Prolific property investor and highly sought after mortgage broker, Catherine Lezer, talks about lost and found opportunities and nerve-wracking auction experiences
Catherine Lezer is also a Sequal principal and a personal mortgage adviser with Smartline
You’ve been investing in property for a while; what have been the most exciting experiences you’ve had?
Finding an under-rented mortgagee sale in 2007, with a water leak that made a mouldy patch in the carpet. When I saw this unit for sale, I knew it was very under-rented ($430 per week at the time, but should have been more like $550 per week), and I took an educated guess at what the bank was owed (I thought about $440,000) and I didn’t think the water leak would be hard to fix.

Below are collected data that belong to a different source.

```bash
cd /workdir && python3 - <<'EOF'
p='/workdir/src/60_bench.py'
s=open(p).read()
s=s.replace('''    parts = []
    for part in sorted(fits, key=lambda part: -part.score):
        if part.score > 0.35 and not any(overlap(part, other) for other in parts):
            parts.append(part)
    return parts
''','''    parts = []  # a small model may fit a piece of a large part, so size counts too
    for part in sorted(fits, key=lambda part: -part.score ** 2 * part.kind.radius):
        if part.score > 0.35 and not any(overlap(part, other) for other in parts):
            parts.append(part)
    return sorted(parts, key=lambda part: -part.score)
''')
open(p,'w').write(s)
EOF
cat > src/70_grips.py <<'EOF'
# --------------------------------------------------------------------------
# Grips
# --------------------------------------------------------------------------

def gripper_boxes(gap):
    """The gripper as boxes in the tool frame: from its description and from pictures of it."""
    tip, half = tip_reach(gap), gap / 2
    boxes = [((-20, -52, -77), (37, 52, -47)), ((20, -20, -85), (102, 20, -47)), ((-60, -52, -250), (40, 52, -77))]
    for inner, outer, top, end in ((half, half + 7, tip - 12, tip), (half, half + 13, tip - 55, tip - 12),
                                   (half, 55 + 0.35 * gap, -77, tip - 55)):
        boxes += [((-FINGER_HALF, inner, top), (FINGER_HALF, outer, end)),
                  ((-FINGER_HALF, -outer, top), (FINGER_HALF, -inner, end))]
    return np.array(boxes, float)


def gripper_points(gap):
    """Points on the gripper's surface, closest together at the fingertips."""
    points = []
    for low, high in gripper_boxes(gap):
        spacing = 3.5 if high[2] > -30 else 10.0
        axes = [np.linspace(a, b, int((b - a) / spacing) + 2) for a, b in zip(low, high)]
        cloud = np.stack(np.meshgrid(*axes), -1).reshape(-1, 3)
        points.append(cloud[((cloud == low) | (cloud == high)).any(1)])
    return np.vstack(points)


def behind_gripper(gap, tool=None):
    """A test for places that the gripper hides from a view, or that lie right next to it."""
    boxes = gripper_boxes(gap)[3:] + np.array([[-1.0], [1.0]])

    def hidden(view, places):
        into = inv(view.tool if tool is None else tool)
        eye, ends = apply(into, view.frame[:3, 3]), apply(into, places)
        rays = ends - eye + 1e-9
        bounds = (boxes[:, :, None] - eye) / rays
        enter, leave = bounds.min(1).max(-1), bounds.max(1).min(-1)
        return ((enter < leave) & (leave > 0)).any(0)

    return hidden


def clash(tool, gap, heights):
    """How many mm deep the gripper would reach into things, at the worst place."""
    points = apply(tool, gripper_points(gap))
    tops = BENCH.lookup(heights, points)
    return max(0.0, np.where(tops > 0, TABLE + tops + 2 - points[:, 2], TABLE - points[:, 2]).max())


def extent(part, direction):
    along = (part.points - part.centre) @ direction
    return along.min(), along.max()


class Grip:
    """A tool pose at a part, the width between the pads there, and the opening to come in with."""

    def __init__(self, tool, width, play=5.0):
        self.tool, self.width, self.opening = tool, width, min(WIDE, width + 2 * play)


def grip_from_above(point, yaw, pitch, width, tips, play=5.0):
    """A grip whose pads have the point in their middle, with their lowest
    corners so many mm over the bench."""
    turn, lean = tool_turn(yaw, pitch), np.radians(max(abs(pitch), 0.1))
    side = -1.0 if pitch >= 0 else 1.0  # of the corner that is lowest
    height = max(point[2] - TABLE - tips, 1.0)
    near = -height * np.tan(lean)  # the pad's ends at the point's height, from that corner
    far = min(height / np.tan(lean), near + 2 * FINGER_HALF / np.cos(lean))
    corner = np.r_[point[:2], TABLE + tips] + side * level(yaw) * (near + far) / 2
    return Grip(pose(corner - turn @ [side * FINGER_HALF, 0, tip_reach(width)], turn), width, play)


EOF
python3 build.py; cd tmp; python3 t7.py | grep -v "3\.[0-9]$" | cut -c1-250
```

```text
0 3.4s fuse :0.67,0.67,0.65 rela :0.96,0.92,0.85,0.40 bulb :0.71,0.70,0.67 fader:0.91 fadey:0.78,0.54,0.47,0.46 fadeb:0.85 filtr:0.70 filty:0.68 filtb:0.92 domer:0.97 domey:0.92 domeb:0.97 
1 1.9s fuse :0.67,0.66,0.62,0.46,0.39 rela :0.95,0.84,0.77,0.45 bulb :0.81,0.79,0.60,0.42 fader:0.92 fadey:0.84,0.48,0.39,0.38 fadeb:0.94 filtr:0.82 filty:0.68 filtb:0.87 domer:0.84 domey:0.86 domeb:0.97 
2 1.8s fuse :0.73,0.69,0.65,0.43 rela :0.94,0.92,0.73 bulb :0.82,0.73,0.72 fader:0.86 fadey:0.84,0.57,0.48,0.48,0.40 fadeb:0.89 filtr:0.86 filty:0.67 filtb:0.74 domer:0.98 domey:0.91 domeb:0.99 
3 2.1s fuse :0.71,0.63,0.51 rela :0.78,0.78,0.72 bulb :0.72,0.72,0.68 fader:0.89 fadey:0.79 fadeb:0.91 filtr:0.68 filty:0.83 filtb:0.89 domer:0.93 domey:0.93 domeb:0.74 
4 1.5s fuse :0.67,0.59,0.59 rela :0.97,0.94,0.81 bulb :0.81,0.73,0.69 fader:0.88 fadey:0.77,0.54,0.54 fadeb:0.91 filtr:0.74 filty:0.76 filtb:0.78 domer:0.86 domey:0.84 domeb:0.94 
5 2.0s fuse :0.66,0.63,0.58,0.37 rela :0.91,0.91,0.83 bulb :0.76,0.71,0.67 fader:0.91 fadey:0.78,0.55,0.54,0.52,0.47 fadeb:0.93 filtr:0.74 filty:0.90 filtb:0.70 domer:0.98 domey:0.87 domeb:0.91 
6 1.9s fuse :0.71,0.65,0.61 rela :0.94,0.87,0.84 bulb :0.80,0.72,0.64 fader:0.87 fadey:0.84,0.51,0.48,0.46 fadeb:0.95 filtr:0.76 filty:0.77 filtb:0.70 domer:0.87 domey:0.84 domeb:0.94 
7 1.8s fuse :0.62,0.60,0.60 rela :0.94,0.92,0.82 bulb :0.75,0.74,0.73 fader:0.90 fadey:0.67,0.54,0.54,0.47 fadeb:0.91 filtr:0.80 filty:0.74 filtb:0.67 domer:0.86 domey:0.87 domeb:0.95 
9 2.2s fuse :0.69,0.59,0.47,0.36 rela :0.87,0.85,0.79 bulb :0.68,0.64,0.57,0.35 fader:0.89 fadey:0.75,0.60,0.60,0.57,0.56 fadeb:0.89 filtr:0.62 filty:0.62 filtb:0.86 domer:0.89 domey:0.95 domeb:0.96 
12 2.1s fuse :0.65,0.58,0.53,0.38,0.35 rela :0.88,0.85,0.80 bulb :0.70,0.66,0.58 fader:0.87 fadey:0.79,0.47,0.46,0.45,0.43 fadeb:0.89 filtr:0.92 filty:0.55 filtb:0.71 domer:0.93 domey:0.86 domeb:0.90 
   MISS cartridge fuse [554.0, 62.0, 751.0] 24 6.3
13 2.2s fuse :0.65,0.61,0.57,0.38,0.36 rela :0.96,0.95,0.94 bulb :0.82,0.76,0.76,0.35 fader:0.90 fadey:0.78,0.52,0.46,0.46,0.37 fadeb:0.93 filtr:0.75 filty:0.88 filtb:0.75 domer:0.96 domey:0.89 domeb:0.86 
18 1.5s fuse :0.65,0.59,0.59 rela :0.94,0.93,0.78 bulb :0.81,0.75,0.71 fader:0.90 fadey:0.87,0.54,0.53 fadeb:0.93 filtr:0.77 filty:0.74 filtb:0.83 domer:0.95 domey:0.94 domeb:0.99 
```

As with most mortgagee sales there was an auction. We got ready for the auction, finance in place, I went and did the strata search myself. At the auction, there were about 20 people standing around, and I had set my limit to no more than $500,000. We started the auction off at $440,000 and... no one else bid. I couldn’t believe it. After a very long time the auctioneer went and got instructions from the mortgagee and they made a vendor bid of $459,000. We bid $460,000 and the hammer fell. A fixed downpipe and new carpet, lights and paint and that place was easily rented for $550 (in 2013 it was renting for $775 per week).
And your most nerve-wracking experience (in relation to property investing)?
Every time I go to auction it’s nerve wracking! One particular auction I was bidding at I put my hand up to make the first bid at $300,000. The auctioneer said “I am not taking bids under $500,000 madam, I don’t need the practice”. No other bids hence the property was passed in and I was firmly put in my place. It was a good ending for us as we did buy it after auction for $485,000, but to this day I am not loving auctions.
Which of the deals you’ve done are you most proud of?
Buying a 40 sqm studio in Waterloo NSW with parking. I kept it rented for a year then renovated and sold it. I liked this deal because I knew when I bought it I was going to renovate and it was the first time I didn’t play it safe with a reno. I chose a glamorous two tone dark kitchen with smoke mirror splashbacks, dark floors, great lights and wall decals. It was the perfect single persons pad in the Danks Street area.
What have been your biggest regrets?
We bought a property sight unseen based on good statistics, but it didn’t grow. It just sat there, and after three years we decided to sell up and do something better with the money. We sold it for $12,000 more than we paid, so after all costs we’d lost about $10,000.
Where would you invest right now?
I keep a close eye on my home town Sydney and I think Mascot and Botany are starting to grow.
Are you working on a particular project right now? Tell us about it.
In one apartment building where we own an investment unit, I was elected chairperson of the body corporate. Like with many buildings, we have owner occupiers mixed with investors, and a mixture of shops and 1, 2 and 3 bed units. This building has just hit 10 years of age and is in need of an exterior repaint and interior upgrade. Engaging the whole building in these projects has been great for me to learn about getting things done in a democracy and certainly is not about one person making the decision. There is a consultation process with all owners and residents, then briefing the designer, then voting on which design wins, then getting three quotes for the work, then actually doing the work.
One project I found fascinating was getting an energy audit and then following the advice in the audit by installing energy efficient sensor lighting with the interior upgrade; this has already dropped our energy usage costs by 20%. We are about to vote on installing solar panels at our next meeting which should give us another 25% drop in energy consumption.